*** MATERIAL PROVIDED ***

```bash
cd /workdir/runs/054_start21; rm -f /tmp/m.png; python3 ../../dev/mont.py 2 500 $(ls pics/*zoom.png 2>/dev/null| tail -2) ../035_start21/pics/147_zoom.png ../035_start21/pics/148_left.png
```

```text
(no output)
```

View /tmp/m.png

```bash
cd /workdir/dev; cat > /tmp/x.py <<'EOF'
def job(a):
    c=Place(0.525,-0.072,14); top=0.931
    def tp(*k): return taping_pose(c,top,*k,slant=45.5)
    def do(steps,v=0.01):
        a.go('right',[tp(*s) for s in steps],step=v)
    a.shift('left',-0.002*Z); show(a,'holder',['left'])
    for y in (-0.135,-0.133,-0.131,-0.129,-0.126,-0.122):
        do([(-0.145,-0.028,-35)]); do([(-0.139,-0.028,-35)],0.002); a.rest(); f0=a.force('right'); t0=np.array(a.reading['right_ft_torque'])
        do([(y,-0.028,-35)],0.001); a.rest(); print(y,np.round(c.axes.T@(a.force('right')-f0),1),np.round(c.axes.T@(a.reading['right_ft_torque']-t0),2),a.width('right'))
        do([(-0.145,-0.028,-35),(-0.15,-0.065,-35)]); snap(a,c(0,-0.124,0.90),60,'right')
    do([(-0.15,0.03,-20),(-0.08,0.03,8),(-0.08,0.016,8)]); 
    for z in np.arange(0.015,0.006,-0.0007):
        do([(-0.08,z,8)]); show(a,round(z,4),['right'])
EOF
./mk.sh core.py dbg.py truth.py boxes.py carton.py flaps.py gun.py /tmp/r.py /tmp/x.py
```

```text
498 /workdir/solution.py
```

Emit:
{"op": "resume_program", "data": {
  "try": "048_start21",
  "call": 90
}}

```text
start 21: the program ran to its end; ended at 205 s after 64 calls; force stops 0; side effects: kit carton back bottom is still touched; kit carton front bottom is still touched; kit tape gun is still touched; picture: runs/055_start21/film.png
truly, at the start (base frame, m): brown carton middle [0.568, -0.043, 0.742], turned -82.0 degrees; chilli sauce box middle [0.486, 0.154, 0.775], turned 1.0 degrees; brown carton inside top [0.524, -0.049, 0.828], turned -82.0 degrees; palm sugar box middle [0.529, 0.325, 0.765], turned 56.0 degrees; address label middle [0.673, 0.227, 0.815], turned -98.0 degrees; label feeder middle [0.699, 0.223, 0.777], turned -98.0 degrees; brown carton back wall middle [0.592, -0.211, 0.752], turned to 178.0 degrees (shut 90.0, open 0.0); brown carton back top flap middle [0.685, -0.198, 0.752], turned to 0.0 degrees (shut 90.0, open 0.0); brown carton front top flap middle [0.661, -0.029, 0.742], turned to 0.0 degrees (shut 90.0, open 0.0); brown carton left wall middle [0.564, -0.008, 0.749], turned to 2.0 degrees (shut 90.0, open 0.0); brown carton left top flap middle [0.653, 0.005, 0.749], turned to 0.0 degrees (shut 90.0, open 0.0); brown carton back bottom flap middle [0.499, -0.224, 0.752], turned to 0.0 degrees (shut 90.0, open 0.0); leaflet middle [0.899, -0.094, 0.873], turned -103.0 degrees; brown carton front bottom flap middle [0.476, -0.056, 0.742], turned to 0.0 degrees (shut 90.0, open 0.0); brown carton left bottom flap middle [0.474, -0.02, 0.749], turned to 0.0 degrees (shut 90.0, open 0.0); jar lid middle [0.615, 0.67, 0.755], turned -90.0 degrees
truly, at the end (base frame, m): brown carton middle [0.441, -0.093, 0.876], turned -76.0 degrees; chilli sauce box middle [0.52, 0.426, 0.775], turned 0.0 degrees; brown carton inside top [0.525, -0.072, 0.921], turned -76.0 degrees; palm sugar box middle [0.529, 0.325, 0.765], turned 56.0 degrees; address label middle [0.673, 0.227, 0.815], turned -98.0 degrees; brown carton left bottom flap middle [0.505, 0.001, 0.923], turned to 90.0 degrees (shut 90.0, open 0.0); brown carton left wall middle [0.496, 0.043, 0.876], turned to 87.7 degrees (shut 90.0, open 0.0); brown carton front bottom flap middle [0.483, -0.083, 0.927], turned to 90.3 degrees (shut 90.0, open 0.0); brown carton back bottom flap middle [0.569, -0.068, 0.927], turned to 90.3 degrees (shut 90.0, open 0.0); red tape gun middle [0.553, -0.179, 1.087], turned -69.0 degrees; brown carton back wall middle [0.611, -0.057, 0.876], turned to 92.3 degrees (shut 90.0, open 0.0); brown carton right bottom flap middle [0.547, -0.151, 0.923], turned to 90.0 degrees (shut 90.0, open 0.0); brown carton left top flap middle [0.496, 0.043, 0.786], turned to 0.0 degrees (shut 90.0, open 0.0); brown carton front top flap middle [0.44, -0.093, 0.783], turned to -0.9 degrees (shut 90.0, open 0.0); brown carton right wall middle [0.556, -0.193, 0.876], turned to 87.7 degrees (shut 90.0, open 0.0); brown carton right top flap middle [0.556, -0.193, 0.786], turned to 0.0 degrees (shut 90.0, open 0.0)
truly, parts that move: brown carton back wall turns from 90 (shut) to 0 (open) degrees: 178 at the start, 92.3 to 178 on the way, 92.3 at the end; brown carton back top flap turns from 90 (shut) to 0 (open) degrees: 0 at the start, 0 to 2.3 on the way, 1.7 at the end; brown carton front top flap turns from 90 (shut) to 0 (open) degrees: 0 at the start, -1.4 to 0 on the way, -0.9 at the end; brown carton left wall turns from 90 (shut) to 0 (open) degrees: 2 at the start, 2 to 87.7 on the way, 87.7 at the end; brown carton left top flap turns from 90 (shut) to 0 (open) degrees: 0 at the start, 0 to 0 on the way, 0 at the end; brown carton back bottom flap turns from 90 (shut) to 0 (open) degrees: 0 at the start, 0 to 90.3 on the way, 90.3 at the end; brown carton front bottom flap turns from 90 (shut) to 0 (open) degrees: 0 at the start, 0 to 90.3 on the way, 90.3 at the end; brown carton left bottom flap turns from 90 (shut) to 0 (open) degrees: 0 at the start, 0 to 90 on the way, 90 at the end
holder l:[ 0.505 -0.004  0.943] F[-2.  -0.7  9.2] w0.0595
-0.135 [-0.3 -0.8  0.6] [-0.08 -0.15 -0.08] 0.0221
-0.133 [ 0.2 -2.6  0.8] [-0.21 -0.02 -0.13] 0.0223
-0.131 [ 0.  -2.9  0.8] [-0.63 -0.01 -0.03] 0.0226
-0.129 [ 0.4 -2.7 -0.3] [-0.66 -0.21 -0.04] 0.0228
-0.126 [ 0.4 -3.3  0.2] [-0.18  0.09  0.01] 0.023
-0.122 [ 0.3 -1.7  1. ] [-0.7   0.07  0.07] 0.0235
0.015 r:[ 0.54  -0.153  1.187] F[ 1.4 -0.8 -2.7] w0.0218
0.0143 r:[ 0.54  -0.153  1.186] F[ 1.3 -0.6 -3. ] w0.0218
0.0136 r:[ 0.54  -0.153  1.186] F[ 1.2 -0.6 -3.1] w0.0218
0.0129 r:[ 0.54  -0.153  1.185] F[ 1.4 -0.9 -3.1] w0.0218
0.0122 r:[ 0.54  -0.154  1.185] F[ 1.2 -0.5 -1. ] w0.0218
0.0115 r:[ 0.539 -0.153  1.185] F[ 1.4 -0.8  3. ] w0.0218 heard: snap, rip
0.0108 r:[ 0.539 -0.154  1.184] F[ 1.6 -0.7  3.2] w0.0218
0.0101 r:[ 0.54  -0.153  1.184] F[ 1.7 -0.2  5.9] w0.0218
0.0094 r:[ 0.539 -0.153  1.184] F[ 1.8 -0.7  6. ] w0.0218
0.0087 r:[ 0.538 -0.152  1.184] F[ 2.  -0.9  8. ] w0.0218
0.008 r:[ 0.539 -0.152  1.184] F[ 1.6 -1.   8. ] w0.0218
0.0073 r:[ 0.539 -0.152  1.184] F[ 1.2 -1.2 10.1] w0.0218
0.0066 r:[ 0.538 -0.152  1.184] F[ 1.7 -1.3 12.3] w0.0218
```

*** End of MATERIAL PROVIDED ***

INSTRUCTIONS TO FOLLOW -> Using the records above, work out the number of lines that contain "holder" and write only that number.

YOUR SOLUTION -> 2